Most of Baseline’s clients already have a general sense of their desired outcomes before they retain us. They need to launch a new project or begin a design or development effort, and they want the benefit of experience to start the right way.
The savviest clients welcome the knowledge transfer that accompanies working hand-in-hand with a consulting firm. They often take a “learn it, watch it, practice it, entrench it” approach. This lets them embrace change in an incremental way, incorporating new processes into their BI, MDM, data integration, or data warehouse development initiatives gradually, after putting them into practice.
But believe it or not, I’ve seen diagrams like this one scare the pants off of people:
Figure 1. Sample Requirement Process
When IT grumbled we weren’t surprised. Change invites discomfort. But we were amazed by the rationalizations for clinging to old ways. IT staff had been accustomed to throwing work over to some contractors who’d become fixtures onsite, filling in generic project requisition forms and write the odd SQL query. Indeed most of IT’s BI work was reactive. Most tasks were delegated, and most took more time than they should have. The fact that each of the steps in the new process required inputs, outputs, ownership, and delivery made some people in IT downright angry.
Consider manufacturing as a metaphor for IT development. As twentieth-century manufacturers embraced Henry Ford’s assembly line concept, they were ensuring:
- Predictable outcomes. By instituting repeatable processes, everyone knew what the end-state looked like.
- Easier detection of anomalies and defects. As processes make outcomes more predictable, outliers come into sharper focus.
- Enhanced productivity, since roles, work tasks, and handoff points are established and well-understood.

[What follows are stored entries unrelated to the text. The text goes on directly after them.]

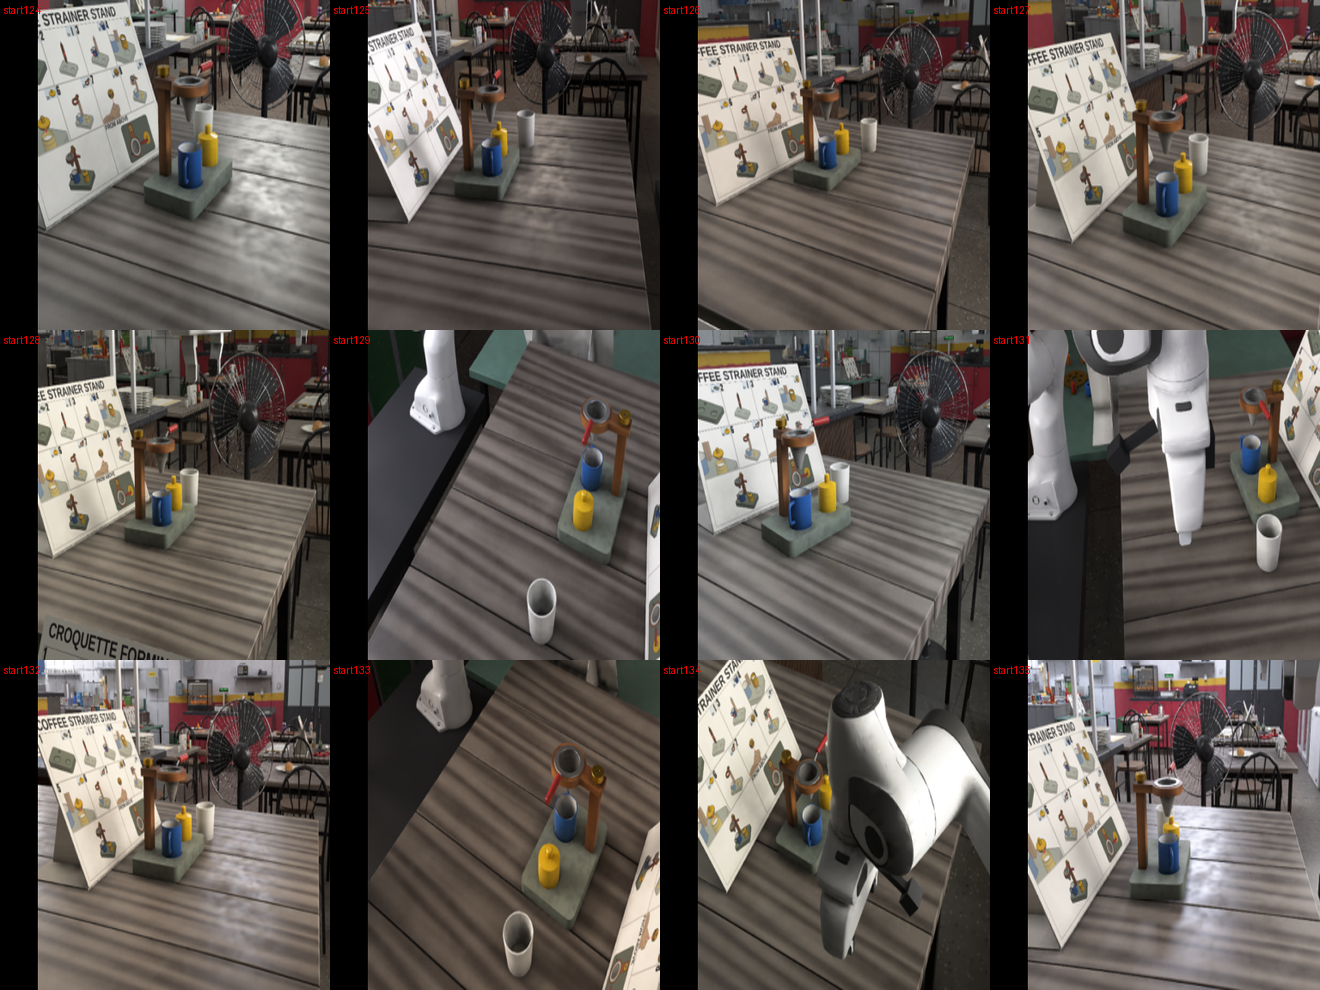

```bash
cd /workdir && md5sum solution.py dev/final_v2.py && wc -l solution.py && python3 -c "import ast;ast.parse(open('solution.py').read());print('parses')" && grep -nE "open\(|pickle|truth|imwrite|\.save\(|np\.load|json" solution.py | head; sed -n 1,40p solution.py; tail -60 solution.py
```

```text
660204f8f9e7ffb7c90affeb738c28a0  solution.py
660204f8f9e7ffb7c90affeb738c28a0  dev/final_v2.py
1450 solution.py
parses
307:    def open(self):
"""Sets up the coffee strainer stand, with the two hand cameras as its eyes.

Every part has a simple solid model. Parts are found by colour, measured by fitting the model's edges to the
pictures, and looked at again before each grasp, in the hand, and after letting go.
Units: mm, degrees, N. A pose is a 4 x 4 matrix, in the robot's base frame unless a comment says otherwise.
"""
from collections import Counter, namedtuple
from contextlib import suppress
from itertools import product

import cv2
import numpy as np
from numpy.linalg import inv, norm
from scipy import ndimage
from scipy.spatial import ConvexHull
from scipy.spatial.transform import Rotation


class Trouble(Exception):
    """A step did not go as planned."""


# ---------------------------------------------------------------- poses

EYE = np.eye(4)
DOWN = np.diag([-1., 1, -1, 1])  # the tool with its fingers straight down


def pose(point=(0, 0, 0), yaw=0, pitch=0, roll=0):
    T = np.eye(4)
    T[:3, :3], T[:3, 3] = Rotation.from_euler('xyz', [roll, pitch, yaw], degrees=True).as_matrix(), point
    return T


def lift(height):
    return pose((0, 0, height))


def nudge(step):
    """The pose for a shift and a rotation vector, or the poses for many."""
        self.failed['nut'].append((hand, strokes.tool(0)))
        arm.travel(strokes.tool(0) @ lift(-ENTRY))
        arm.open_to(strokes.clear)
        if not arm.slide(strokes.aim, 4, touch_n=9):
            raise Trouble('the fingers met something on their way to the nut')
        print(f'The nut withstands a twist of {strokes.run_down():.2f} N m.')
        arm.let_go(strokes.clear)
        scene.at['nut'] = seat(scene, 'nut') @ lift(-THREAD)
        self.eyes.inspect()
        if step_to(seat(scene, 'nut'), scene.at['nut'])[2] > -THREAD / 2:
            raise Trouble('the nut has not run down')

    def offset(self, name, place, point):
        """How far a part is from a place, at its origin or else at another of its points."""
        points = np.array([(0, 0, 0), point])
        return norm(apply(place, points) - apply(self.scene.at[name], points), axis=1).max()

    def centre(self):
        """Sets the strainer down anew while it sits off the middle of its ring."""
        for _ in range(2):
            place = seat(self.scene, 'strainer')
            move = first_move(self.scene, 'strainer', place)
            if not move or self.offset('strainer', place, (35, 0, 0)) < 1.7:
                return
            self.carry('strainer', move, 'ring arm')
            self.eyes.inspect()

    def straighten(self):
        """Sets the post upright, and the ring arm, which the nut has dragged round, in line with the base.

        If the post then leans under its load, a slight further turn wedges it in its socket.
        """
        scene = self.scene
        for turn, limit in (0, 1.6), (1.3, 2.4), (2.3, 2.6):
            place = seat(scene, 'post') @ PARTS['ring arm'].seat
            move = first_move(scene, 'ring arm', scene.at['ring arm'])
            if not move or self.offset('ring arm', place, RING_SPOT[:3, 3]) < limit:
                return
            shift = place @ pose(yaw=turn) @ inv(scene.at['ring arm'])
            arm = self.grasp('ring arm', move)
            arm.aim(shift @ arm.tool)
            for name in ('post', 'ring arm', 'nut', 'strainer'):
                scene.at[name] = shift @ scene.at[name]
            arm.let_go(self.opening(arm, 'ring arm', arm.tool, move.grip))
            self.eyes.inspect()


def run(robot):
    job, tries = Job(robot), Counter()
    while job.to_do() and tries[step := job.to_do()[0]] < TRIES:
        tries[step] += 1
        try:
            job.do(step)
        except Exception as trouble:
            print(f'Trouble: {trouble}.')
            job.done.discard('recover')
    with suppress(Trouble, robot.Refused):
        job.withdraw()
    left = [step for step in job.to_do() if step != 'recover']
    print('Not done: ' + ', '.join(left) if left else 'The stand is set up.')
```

- The ability to track and measure productivity, quality, and desired outcomes, thereby driving further process refinements and product improvements.
- More accurate time and resource estimation, since initial scoping efforts can be informed by established process times.
As ironic as it seems, in BI—as in manufacturing—rigor actually invites flexibility. When everyone follows a sustainable development process, ownership, decision rights, and completion milestones are baked-in. Early error detection mitigates the need for reinvention and rework, allowing IT and business constituents to be clear about their commitments, and deliver them more quickly. BI teams can spend more on creative improvements, like enlisting new users, developing on-line tool and data training, and using social media tools for closer team collaboration.
Most of my new clients tend to want to talk about new technologies to acquire and organizational changes to make. What they don’t understand is that by embracing best-practice approaches to development and getting the process piece out of the way, they’re making room to have more substantive conversations about people and tools.

Great post! If I'm reading it correctly, another benefit of having a well-defined process -- and having that process include real and rigorous business engagement early and often -- is that there tends to be better alignment throughout the whole project. The business stakeholders learn more about what they're asking for (the technical ramifications) at the same time the technical stakeholders learn what the true business drivers are. That involvement from both areas makes for a solid foundation for the program -- aligning both groups of stakeholders on common ground that can be used throughout the project to drive decisions as issues and hiccups arise.
Posted by: Tim Wilson | July 07, 2009 at 08:34 AM
Hi Tim!!
Nice catch. Yes, the happy by-product of a formal process is that everyone understands "when to engage." That sounds simple enough but at many companies there's still a lot of confusion about the business' responsibilities versus IT's.
Heartily agree with your comments about alignment, too. To your point, over time this means that the business becomes more realistic about what their requests mean resource and cost-wise. Because hiccups ALWAYS arise!
Thanks, as usual, for the thoughtful post.
Posted by: Jill Dyche | July 07, 2009 at 12:06 PM
I like the comments around how process can help teams become more creative. In my experience I find this to be very true but note that is does take time for any process to become efficient. When this manifests itself, true creative gains can be made.
The time between getting a process up and running and when it becomes truly efficient can be a very tenuous time as the team tries to get its legs under itself. Naysayers will tend to blame bureaucracy and use that buzzword wherever possible to discourage the use of process as it often can resonate well with those who may be listening.
Getting though this requires solid leadership that has the ability to stick to the plan and work with all stakeholders to find improvements in the process. Seasoned leadership can see the potential gains on the other side and that is what drives them though any initial resistance and efficiency issues.